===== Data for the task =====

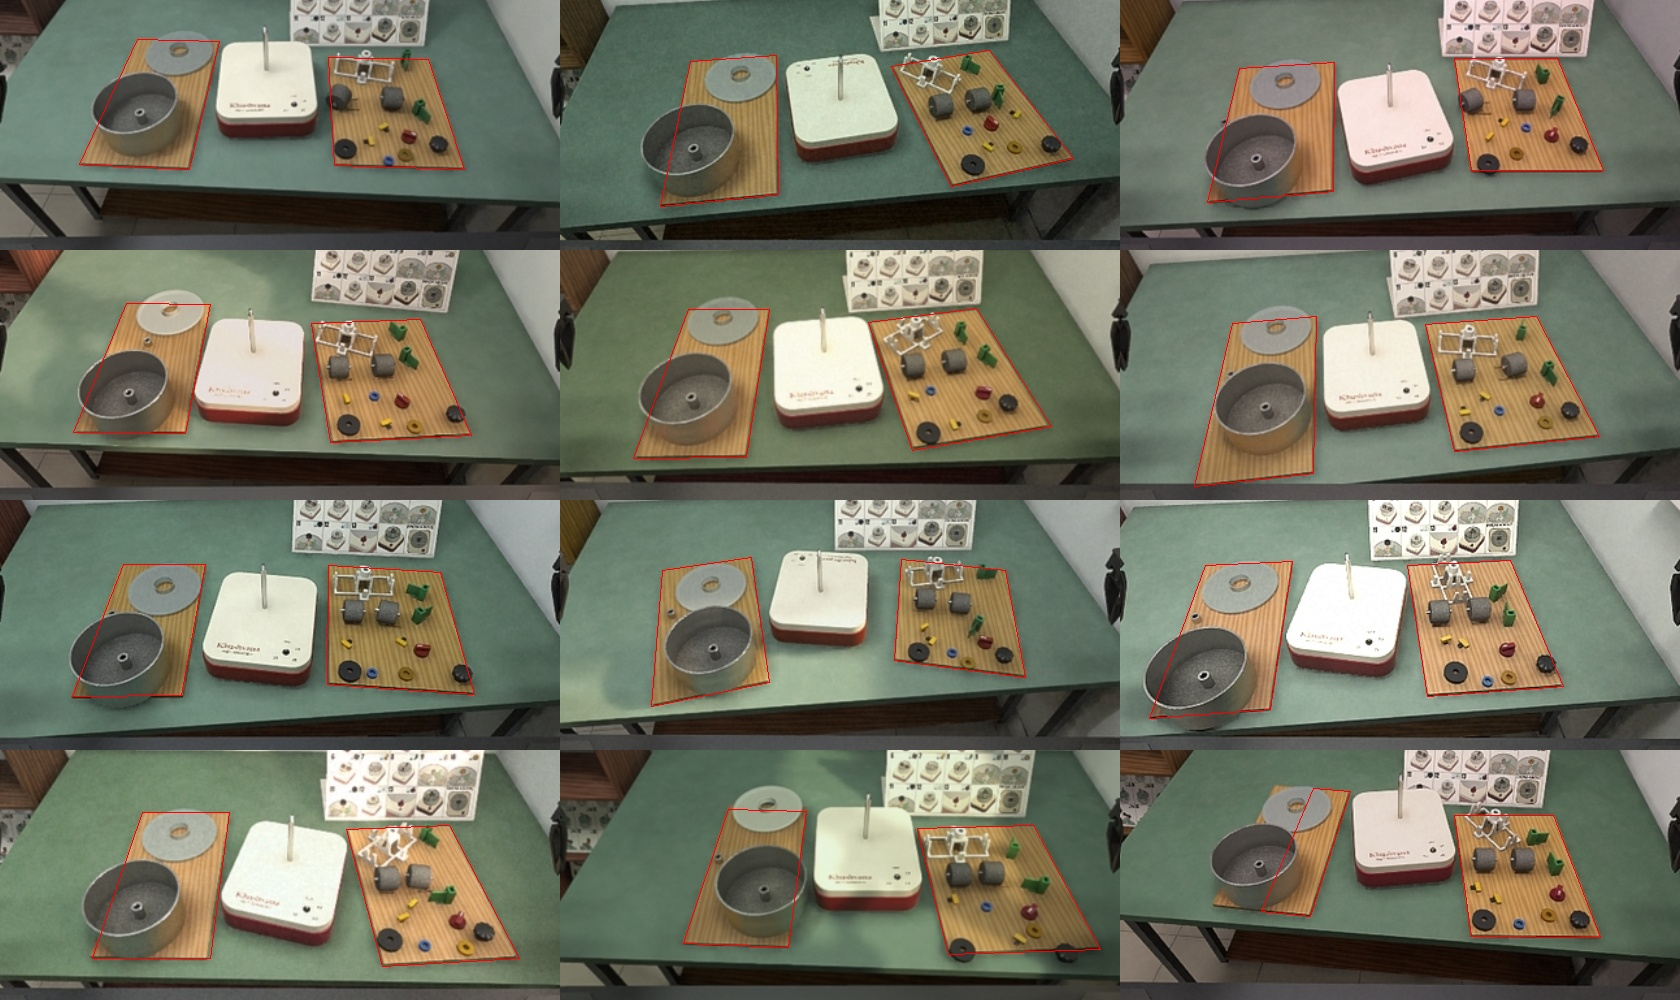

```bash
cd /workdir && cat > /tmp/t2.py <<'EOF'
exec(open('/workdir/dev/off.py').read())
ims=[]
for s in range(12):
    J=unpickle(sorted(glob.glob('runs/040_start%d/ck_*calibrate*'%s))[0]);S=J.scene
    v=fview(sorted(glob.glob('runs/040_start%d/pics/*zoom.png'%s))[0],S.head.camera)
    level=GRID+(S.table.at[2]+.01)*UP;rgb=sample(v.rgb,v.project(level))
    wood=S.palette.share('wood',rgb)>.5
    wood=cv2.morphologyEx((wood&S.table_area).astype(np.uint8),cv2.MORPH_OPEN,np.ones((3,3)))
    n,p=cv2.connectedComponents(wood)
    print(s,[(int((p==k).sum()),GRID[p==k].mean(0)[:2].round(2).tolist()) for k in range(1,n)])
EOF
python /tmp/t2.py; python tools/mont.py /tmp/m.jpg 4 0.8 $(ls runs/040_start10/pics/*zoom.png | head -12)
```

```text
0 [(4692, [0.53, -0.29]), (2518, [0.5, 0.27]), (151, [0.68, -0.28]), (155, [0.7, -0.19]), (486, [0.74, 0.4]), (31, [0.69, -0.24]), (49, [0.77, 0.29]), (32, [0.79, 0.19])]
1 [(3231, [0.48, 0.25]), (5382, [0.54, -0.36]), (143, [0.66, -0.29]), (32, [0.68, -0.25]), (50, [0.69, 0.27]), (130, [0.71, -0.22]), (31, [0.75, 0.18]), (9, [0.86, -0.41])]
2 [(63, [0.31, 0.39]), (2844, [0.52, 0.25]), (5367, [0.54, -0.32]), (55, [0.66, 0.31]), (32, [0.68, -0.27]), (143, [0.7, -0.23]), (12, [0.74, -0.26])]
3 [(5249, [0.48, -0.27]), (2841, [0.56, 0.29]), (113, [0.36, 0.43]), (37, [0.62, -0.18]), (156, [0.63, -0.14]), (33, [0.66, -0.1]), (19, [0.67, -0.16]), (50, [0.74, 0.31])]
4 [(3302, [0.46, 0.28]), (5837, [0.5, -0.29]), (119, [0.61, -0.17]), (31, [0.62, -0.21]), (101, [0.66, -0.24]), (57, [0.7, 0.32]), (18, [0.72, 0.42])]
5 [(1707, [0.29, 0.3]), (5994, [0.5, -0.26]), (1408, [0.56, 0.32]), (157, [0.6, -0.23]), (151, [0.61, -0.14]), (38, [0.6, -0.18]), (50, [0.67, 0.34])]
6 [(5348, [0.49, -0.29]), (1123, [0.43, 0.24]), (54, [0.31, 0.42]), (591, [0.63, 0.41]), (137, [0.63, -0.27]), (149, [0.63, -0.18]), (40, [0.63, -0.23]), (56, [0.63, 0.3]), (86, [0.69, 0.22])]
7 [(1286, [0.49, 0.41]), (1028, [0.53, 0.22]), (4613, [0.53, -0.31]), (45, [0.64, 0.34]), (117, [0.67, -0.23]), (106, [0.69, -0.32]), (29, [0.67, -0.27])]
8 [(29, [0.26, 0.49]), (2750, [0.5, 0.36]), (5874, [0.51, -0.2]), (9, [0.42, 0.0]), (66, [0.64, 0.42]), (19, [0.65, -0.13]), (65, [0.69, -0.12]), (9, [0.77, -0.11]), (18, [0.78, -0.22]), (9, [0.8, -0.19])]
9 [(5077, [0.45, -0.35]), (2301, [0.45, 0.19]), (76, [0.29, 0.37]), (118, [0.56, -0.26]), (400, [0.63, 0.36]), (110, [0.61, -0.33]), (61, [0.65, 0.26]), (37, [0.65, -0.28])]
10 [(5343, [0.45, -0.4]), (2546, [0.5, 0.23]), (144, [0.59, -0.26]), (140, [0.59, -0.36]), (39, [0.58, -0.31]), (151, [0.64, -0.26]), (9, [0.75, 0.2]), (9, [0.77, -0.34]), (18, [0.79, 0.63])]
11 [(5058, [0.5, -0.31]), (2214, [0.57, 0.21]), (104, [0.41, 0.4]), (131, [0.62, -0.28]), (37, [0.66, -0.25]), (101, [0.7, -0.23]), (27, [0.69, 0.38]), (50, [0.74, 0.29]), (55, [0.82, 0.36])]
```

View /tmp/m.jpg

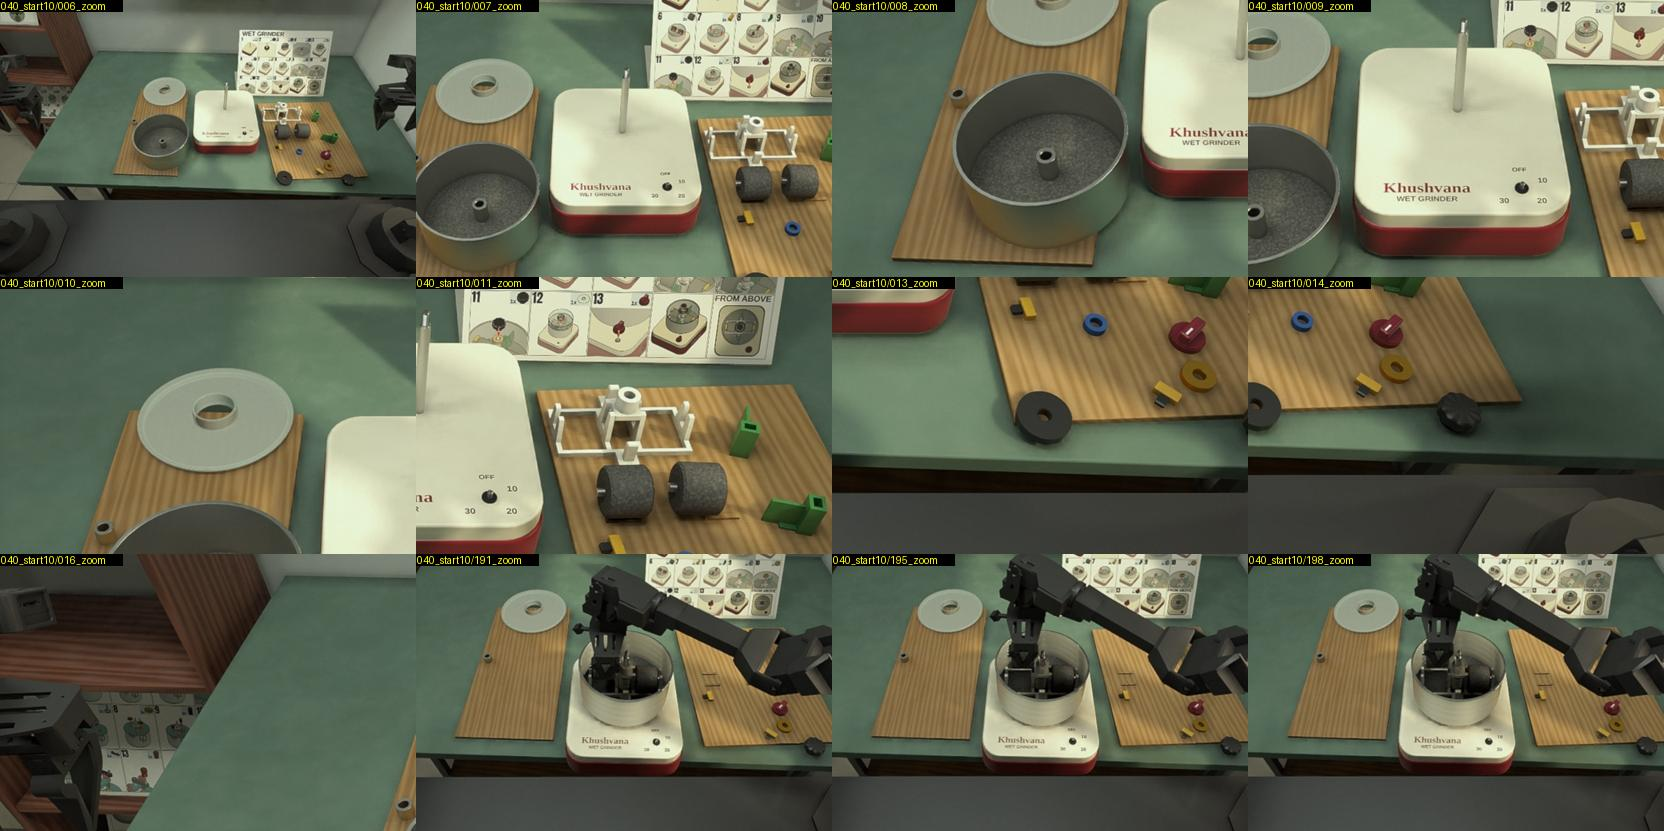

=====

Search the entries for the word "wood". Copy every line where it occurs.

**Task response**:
    wood=S.palette.share('wood',rgb)>.5
    wood=cv2.morphologyEx((wood&S.table_area).astype(np.uint8),cv2.MORPH_OPEN,np.ones((3,3)))
    n,p=cv2.connectedComponents(wood)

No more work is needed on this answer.